FitzGerald’s version of Omar Khayyam’s Rubaiyat is one of the glories of English poetry. It has contributed more phrases and common quotations to the language, relative to its size, than any other piece of literature – including the Bible and Shakespeare. “A flask of wine, a book of verse, and thou”… “The Moving Finger writes; and having writ // Moves on”… and so on.
FitzGerald came out with five editions of the Rubaiyat (the fifth being posthumous), with 75 four-line stanzas in the first edition, then tinkering with it for the rest of his life: adding another 30 stanzas, subtracting again, and constantly modifying words, phrases and punctuation. The first edition has several things in its favour: succinctness, and the fire and integrity of the original effort.
Edward FitzGerald was a strange character. His personal life was a long search for friendship of two types: intellectuals with a passion for literature (Tennyson, Thackeray, Carlyle), and unintellectual men much younger than himself who were noted for their “manly” looks.

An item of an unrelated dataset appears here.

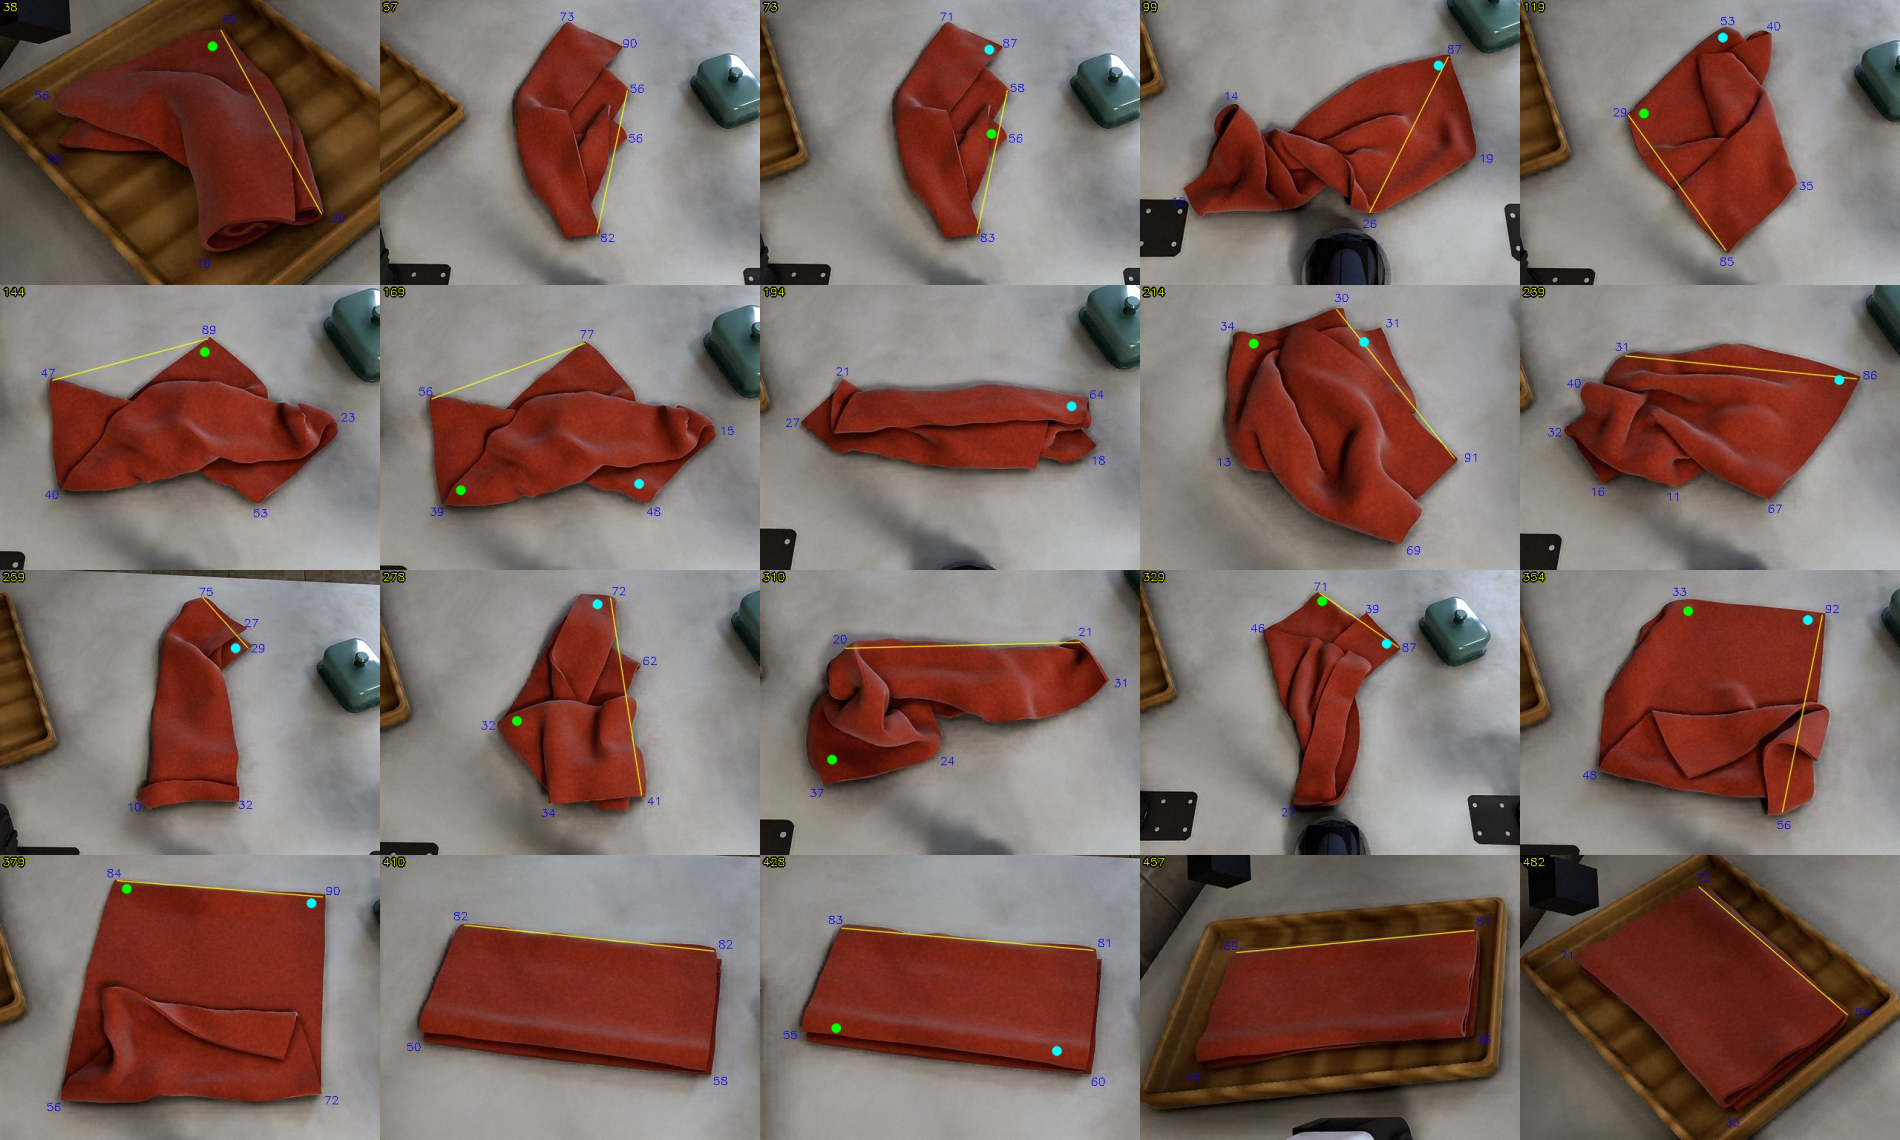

His life and search were difficult, as Victorian England didn’t make life easy for homosexuals.
On the creative side, this search for friendship showed up as a need to be a co-creator: showed up in art, where he had a lifelong habit of buying paintings and cutting them down to a better composition and touching up the work to improve it; in music, where he arranged the works of others for his friends to sing; and in literature, where he found his genius in the works of others, translating Aeschylus, Calderon and Khayyam from the original Greek, Spanish and Persian, striving to identify with the original author and replicate in English not their exact words but the thrust of their thought and emotion. And with the Rubaiyat he appears to have been successful in every way. The five versions published between 1859 and 1889 constitute the single best-selling book of poetry in English.
Of the hundreds of editions that have been published since FitzGerald’s death, my two favourites are: for the lushness, the one illustrated by Edmund Dulac; and, for the background and insights, the one with an introduction by Dick Davis and published by Penguin in 1989.
In this particular Penguin edition (there have been several others), FitzGerald’s first edition and fifth edition are given in full, together with a complete listing of all the other variations found in the intervening versions. But – FitzGerald’s Rubaiyat only being 300 or 400 lines, depending on the version – all of that barely takes up 50 pages. Dick Davis’ introduction, almost as long, was presumably commissioned to make this a saleable book. And it is his introduction that gives it its full value.
Davis covers the life and what can be known of the personality of Omar Khayyam and – in conjunction with a review of FitzGerald’s life, personality, agnosticism and guarded homosexuality – the attraction, almost identity, that FitzGerald felt for him. He also investigates and approves the depth of FitzGerald’s translation skills, and analyses his use of rhyme scheme and meter. FitzGerald originally started translating Khayyam into paired couplets (aabb) before seeing the benefit of Khayyam’s rubaiyat (aaba) – given the epigrammatic nature of the verses, each quatrain is a stand-alone philosophic proposition and the return in the fourth line to the rhyme of the first two lines tends to heighten the sense of inevitability in each stanza.
Perhaps the most intriguing thought to come from Davis’ Introduction is that the sensual illustrations of half-naked women, so common in our collection of Rubaiyats, are all wrong. From linguistic and cultural clues in both the Persian and the English, it appears that the Saki, the young cup-bearer, the Thou of the flask of wine and book of verse, should be an attractive young male with his first moustache starting to grow in. In other words, and despite my preference for Dulac, FitzGerald’s version of the Rubaiyat of Omar Khayyam would perfectly support lush, ornate, gay illustrations; and that is likely what FitzGerald – and Khayyam himself – would have preferred.